Молодые люди, несмотря на разницу в общественном положении, которое их, по-видимому, разделяло, взяли друг друга под руку и направились на улицу Сен-Дени, мимо Пале-де-Жюстис. Дойдя до площади Шале, они остановились. Перед ними беззвучно струилась Сена. Нотр-Дам высился в своей печальной неподвижности; Сен-Шапель гордо поддерживал свою кружевную вер шину над крышами домов, как Левиафан свой хобот над волнами. Можно было подумать, что судьба перенесла их в Париж пятнадцатого столетия.
Для довершения иллюзии вдоль по набережной шла толпа молодых людей в костюмах времен Карла VI.
– Два часа четырнадцать минут! – кричали они во все горло. – Мы успокоились!
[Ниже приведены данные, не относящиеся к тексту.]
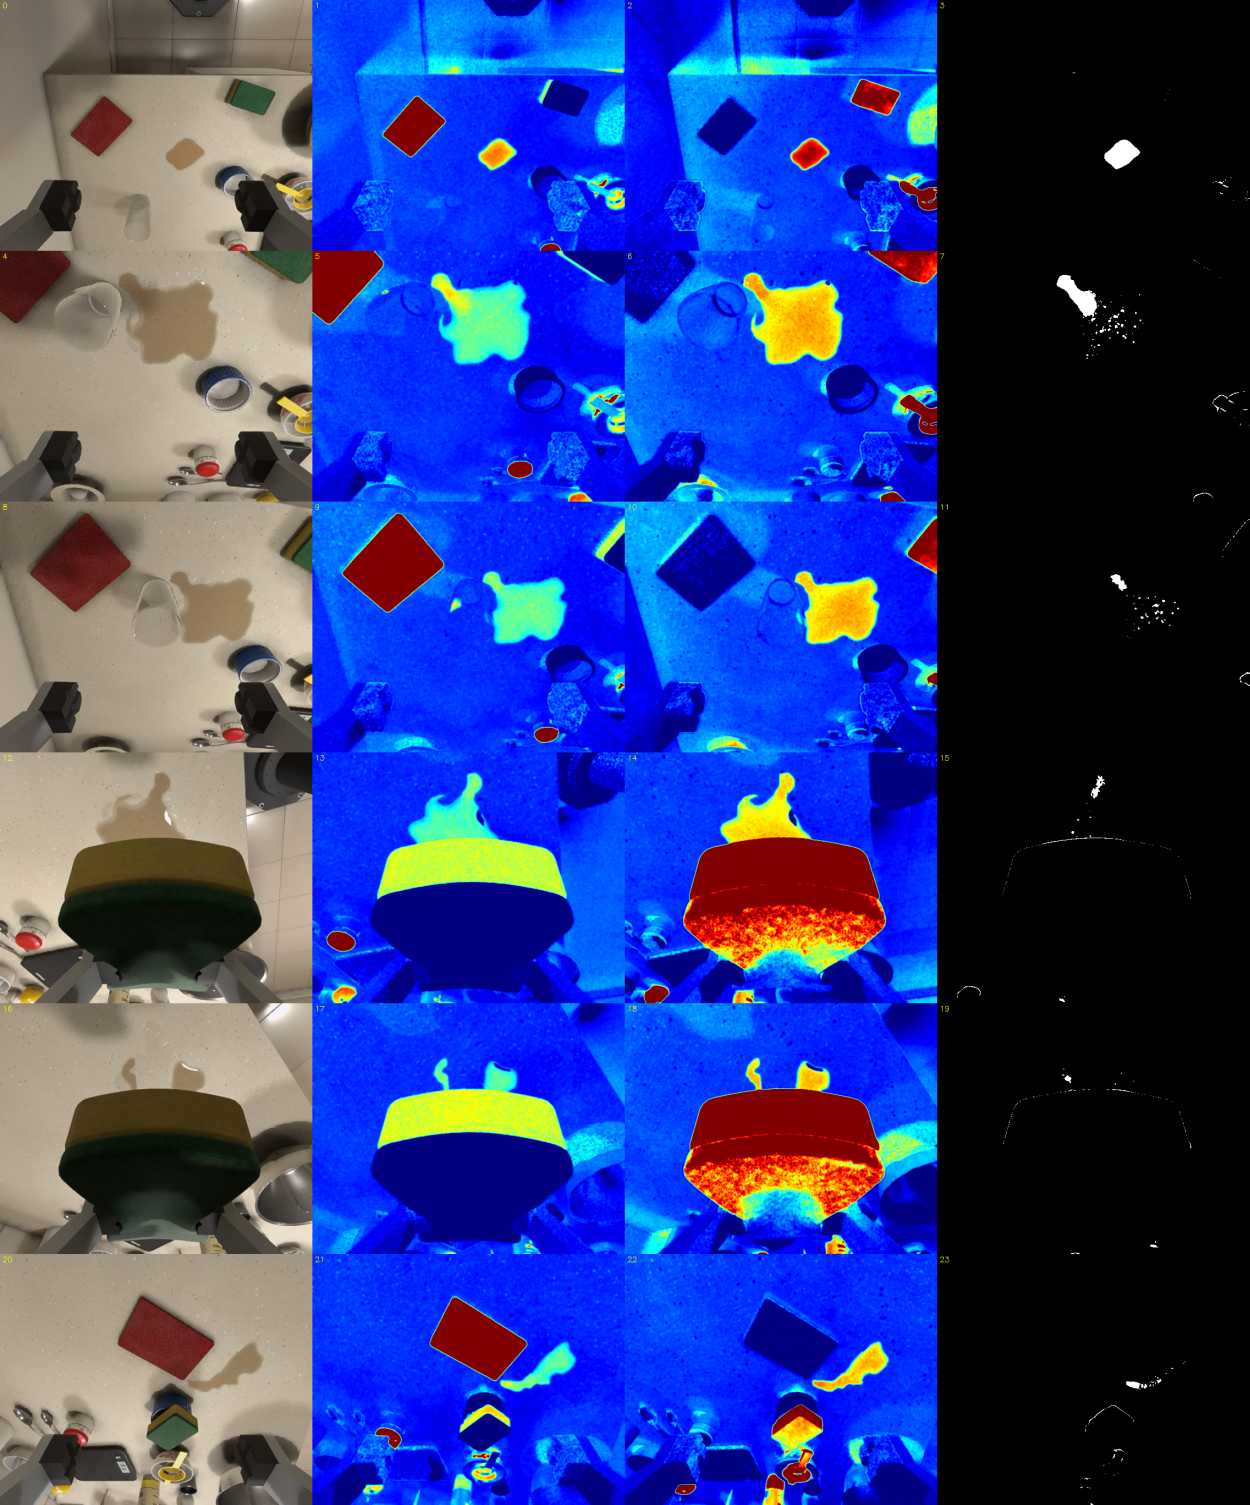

Спите, парижане!
И, действительно, ничто не нарушало уверенности, что то была одна из тех депутаций, которые время от времени отправляла к королю Карлу VI царившая в ту пору в Париже корпорация мясников, чтобы вытребовать у него какие-нибудь новые льготы. Тут был и Гуа, и Тиберий, и Люилье, и Мелотт, со страшным живодером Кабошем во главе.
Казалось, они спокойно прогуливались по улицам, ожидая для начала своих проказ захода луны или пробуждения короля.
Сальватор и Жан Робер пропустили маскарад мимо себя, быстро перешли Меняльный мост и очутились на небольшой площади, лежащей между мостом Св. Михаила и улицей Лагарпа.